Als mensen net zo snel of misschien wel sneller met het openbaar
vervoer kunnen reizen als met de auto, zullen ze er eerder gebruik van
maken. Met deze aanname in hun achterhoofd onderzoeken
Verkeerskundestudenten Ruben Janssen en Maxim Meijers hoe ze dit voor
busreizigers het best zouden kunnen bewerkstelligen.
Achterin of voorin?
Als het gaat om het verkorten van de reistijd, is het belangrijk om te
ontdekken hoe je grote groepen passagiers het snelst kunt laten in- en
uitstappen.
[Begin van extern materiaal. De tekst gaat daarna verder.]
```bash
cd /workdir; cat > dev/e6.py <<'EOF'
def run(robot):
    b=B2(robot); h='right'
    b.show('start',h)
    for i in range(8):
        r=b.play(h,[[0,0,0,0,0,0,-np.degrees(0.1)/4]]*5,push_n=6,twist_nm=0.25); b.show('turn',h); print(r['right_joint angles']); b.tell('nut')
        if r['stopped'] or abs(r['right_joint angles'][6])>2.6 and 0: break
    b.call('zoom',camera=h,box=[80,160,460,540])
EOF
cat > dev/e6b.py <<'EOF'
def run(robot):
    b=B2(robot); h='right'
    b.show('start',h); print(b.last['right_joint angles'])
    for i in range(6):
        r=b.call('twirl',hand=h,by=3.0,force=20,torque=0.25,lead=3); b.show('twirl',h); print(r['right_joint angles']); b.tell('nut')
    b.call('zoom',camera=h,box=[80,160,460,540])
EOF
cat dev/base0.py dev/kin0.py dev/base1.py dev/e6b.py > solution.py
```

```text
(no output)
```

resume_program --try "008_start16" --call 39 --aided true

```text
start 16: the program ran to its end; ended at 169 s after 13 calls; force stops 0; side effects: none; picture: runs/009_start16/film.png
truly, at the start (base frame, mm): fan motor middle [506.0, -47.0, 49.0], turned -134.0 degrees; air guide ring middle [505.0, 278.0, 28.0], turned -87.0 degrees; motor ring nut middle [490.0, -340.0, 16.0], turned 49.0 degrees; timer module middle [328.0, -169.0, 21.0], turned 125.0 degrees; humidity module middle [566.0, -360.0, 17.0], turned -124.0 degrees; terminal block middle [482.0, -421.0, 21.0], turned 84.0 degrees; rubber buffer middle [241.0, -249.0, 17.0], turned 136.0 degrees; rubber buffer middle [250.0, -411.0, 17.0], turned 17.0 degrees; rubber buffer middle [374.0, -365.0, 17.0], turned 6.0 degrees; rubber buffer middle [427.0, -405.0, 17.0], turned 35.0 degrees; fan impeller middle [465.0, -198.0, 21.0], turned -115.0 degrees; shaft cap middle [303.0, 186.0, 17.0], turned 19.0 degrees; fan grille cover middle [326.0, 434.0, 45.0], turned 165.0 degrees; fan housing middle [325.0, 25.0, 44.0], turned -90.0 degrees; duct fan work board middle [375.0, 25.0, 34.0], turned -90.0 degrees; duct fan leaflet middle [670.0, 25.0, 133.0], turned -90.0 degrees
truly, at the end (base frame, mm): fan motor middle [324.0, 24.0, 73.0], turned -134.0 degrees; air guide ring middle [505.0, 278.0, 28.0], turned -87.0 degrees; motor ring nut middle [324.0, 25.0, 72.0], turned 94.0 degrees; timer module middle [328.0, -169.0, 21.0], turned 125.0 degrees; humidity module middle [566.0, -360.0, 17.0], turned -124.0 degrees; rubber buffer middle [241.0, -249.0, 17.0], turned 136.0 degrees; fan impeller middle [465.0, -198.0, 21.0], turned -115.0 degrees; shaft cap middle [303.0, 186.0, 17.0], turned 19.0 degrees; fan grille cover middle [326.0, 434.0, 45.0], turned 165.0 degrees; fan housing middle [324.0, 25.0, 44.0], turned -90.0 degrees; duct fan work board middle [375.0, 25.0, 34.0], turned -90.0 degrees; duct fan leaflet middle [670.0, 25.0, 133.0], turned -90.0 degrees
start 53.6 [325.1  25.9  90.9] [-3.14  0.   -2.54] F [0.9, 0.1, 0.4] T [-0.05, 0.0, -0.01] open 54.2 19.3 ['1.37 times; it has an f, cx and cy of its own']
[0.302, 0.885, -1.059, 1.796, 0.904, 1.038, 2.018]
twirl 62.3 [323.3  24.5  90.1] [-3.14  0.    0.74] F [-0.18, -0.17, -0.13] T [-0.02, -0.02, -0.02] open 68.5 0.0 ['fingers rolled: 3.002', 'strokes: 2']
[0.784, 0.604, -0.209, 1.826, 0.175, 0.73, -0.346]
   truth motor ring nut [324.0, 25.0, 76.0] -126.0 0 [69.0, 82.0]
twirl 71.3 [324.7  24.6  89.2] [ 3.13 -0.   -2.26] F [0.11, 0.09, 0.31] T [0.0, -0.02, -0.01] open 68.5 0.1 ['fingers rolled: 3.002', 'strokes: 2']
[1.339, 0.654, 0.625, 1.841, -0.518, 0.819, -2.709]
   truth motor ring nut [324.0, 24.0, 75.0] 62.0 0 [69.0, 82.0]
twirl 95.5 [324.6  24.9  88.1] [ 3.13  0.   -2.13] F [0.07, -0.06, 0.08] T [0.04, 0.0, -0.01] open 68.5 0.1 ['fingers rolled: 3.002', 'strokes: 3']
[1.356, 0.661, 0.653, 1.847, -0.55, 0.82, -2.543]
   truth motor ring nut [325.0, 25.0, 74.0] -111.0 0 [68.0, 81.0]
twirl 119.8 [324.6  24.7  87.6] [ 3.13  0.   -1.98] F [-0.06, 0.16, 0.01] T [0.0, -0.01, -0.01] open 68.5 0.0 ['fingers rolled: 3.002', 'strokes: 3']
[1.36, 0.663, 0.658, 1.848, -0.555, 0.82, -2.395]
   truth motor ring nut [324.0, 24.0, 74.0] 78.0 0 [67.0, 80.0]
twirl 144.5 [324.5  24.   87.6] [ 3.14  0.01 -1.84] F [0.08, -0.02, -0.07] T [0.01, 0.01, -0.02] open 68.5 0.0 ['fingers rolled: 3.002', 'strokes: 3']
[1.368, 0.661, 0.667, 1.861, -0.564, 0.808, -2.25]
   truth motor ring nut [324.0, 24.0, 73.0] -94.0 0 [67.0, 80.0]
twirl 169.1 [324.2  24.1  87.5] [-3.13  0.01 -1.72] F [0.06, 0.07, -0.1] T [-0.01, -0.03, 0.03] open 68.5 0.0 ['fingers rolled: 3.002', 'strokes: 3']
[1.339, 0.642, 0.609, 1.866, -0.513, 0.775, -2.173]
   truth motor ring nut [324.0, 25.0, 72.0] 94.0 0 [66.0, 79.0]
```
Meestal stappen passagiers aan de voorkant in, stempelen
hun strippenkaart af of kopen een kaartje en stappen aan het einde van
hun reis vervolgens aan de achterkant uit. Met de komst van de
OV-chipkaart kunnen passagiers zelf in- en uitchecken waardoor ze zowel
voor- als achterin kunnen in- en uitstappen. De studenten gaan meten
wat de snelste manier is.
Proef bij Windesheim en bij de lijndienst
Het onderzoek start op 25 november bij Windesheim. Medewerkers en
studenten die op deze dag aan de meting meewerken krijgen de opdracht
eerst volgens de traditionele manier en vervolgens door beide deuren
in- en uit te stappen. Busmaatschappij Syntus heeft hiervoor een
stadsbus ter beschikking gesteld. Naast de proef bij Windesheim gaan de
studenten ook meten op twee verschillende lijnbussen. Eén waar je
alleen aan de voorkant in- en aan de achterkant kunt uitstappen en
één waar je zowel aan de voorkant als aan de achterkant kunt in- en
uitstappen.
Met de resultaten van hun metingen willen beide studenten busbedrijven
adviseren over regelgeving betreffende de snelste manier van in- en
uitstappen.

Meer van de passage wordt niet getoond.